St Petersburg University geophysicists develop an algorithm to ensure more accuracy in studying the interior of the Earth

The research results have been published in the Journal of Environmental and Engineering Geophysics.

An essential preliminary to building and construction or resource extraction is studying the geological structure of the site. One of steps of this process is geophysical investigation. This provides a continuous overview of the geological horizons rather than just data on points: boreholes. The standard methods of geophysics help successfully solve this problem in comparatively simple conditions. Yet the classical direct current methods may lead to serious inaccuracy if we have to investigate geologically complex structures with thin layers of sandy and clayey soils.

Among the most popular methods in geoelectrical survey is electrical resistivity tomography (ERT). It is a geophysical method for imaging subsurface structures by electrical resistivity measurements made at the surface or in boreholes. It allows geologists to ‘see’ various rock formations as they have different resistivity. Yet the electrical resistivity tomography can also result in serious inaccuracy in measuring geologic layer thickness, and therefore lead to a considerable increase in values.

Errors in estimation of the electrical properties of the soils may lead to mistakes in pile construction and other problems during building. When we explore the deposit of the sands, such errors can lead to wrong data about sand reserves.

Arseny Shlykov, the first author of the research, PhD and senior researcher at the Institute of Earth Sciences at St Petersburg University

‘You never know what is below the earth’s surface. If we interpret our data following formal approach only it is a huge chance to have mistakes,’ said Arseny Shlykov.

Electrical resistivity tomography (ERT) is not the only method to investigate the Earth’s subsurface. A relatively new radiomagnetotelluric (RMT) method is being developed by geophysicists at St Petersburg University and their colleagues at: the Institute of Geophysics and Meteorology (IGM), the University of Cologne (Germany); and Indian Institute of Technology Kharagpur (IIT Kharagpur). It uses electromagnetic field of remote radio transmitters, and provides information about the subsurface to depths from 1 to 30-50 metres. If we use controlled source radiomagnetotelluric (CSRMT), we can study the subsurface down to 100 — 150 metres.

‘If we use both methods in one site with complicated geoelectrical section, we can get different results. It is because significantly different structure of the electromagnetic field used in CSRMT and ERT methods. But the joint inversion of CSRMT and ERT data allows to use benefits of both methods and get more accurate results. This is the reason why we needed an algorithm to join them,’ said Arseny Shlykov.

The field experiment was carried out on the field testing site of Lomonosov Moscow State University that is located in the settlement of Aleksandrovka in the Kaluga region. The international team of geophysicists compared the results obtained using both methods and interpreted obtained data both separately and jointly. The data obtained using the newly developed algorithm was the closest to the borehole data.

The newly developed algorithm is a one more step forward to ensuring more accuracy of geophysical exploration.
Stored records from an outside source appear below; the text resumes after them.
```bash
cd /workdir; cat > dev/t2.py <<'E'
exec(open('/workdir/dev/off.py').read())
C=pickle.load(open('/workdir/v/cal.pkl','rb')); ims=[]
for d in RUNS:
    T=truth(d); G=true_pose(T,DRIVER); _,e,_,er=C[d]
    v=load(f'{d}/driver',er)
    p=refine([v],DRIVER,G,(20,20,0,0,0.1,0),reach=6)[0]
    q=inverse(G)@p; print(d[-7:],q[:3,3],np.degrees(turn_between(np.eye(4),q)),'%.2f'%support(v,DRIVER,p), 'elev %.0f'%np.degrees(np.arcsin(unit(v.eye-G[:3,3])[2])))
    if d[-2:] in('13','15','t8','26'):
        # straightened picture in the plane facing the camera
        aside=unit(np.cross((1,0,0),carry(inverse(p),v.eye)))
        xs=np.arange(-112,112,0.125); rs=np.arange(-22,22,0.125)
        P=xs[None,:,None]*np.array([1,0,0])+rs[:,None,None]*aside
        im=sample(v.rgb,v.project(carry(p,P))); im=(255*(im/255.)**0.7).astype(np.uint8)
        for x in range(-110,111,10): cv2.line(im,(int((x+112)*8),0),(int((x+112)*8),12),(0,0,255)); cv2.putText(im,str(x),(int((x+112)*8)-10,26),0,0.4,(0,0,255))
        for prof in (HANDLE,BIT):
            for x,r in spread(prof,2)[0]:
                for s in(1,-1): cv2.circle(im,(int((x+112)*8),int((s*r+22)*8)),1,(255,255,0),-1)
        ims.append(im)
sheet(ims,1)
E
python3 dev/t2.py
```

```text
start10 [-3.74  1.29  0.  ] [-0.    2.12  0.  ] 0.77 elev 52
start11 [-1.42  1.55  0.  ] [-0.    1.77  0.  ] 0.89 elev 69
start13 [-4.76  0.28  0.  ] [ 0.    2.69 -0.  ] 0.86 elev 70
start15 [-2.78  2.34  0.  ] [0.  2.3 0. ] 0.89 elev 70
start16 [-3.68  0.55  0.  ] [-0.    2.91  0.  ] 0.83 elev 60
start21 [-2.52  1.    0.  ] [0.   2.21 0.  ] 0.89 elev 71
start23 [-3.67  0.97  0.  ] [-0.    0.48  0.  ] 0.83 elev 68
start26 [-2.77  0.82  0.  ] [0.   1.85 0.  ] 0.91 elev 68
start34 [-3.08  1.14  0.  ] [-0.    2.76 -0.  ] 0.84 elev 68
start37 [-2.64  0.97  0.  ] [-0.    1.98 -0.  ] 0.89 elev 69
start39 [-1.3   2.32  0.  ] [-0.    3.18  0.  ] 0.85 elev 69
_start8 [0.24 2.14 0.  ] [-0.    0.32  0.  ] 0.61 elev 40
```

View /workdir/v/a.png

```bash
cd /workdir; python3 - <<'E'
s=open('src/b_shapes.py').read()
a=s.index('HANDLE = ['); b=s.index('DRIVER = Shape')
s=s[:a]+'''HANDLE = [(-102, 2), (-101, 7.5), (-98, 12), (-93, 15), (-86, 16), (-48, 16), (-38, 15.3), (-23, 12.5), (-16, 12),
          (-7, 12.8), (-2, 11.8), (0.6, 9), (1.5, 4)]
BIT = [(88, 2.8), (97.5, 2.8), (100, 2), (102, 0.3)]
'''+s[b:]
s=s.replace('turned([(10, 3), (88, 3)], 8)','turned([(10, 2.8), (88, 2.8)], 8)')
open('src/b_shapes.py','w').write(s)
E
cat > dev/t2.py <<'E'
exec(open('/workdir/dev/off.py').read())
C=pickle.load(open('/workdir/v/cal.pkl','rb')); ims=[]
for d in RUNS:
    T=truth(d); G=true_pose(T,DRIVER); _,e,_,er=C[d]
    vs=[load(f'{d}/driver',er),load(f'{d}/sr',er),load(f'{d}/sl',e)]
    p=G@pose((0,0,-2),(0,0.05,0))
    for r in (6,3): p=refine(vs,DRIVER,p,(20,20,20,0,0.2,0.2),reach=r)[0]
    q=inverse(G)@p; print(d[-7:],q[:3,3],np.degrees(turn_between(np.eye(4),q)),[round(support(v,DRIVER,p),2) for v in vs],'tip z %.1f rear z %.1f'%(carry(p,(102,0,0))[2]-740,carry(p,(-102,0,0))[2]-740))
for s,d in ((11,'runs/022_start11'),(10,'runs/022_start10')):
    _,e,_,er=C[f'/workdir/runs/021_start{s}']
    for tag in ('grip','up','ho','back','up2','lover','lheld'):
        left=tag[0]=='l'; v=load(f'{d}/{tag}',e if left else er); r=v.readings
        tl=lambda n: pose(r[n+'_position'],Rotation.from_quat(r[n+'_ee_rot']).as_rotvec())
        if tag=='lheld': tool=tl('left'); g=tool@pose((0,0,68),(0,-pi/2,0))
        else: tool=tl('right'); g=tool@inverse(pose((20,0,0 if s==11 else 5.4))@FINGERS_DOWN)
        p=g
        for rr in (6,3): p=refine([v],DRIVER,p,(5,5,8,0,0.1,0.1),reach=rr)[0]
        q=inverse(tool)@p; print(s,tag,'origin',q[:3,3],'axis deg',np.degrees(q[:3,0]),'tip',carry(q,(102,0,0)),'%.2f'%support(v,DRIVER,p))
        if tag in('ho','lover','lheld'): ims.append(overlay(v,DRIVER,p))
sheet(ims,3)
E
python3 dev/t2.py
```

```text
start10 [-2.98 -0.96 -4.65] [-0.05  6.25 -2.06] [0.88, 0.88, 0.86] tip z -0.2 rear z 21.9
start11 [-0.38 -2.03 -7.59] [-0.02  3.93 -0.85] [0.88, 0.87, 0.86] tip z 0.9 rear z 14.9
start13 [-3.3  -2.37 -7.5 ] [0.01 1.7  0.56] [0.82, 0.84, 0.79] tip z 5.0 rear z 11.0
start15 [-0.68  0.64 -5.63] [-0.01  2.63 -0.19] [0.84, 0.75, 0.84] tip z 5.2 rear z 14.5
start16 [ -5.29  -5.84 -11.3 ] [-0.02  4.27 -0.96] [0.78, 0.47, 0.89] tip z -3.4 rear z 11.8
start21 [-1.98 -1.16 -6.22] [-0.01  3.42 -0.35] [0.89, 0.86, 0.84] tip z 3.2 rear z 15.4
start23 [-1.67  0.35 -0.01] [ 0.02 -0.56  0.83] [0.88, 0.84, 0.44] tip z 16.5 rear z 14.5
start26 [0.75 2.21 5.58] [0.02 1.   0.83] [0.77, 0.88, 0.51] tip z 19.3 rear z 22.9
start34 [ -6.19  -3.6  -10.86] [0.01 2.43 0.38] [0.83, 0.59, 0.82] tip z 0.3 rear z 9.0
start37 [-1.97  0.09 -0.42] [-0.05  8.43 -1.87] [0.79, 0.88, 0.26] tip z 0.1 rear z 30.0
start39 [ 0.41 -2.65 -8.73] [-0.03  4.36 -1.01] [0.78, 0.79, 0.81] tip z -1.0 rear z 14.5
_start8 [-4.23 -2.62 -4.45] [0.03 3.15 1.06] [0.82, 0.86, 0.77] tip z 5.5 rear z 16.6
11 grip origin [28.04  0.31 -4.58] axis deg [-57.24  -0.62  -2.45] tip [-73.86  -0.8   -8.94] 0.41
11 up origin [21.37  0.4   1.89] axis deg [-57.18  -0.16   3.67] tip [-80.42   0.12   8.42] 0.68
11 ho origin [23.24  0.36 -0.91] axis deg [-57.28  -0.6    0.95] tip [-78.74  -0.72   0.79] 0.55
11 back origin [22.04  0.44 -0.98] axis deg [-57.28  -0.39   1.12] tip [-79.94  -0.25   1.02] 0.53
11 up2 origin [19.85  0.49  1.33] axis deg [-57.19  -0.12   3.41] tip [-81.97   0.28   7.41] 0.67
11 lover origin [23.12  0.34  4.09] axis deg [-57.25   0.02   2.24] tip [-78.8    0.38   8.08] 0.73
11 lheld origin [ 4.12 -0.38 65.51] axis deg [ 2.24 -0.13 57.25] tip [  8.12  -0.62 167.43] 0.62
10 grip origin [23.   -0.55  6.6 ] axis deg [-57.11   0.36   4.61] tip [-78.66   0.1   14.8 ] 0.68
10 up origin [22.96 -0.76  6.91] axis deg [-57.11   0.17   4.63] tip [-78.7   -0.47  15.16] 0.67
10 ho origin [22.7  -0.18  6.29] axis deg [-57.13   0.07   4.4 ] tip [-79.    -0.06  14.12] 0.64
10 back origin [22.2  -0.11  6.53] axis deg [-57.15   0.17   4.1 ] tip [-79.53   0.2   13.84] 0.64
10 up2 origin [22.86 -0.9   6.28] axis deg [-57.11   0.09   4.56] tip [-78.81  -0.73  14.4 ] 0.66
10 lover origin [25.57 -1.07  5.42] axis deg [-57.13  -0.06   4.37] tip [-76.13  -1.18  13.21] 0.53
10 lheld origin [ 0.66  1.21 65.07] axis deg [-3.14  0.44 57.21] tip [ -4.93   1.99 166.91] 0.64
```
This algorithm works within a one-dimension horizontally layered vertically anisotropic model of the Earth.

Arseny Shlykov, PhD and senior researcher at the Institute of Earth Sciences at St Petersburg Universities

‘The one-dimensional models are simplest. They represent the subsurface as a puff pastry pie with multiple horizontal layers. The properties of the rocks in such models can change in one direction only, i.e. downward. That’s why such models are called one-dimensional. Obviously, the geological media is more complex. We are planning to continue developing the algorithm to be able to use it with two- and three-dimensional geological models. Two-dimensional models represent both vertical and lateral changes. Yet the lateral changes are also in one direction only. Three-dimensional models are most complex and close to what we have in real life. Yet using three-dimensional models is not an easy task. It is rather resource-intensive and time consuming,’ said Arseny Shlykov.

The research is supported by the Russian Foundation for Basic Research (project No 18-505-12033), Resource Centre Geomodel at the St Petersburg University’s Research Park, Germany’s Federal Ministry of Education and Research (project No 01DJ15012), and German Research Foundation (project TE 170/21-1).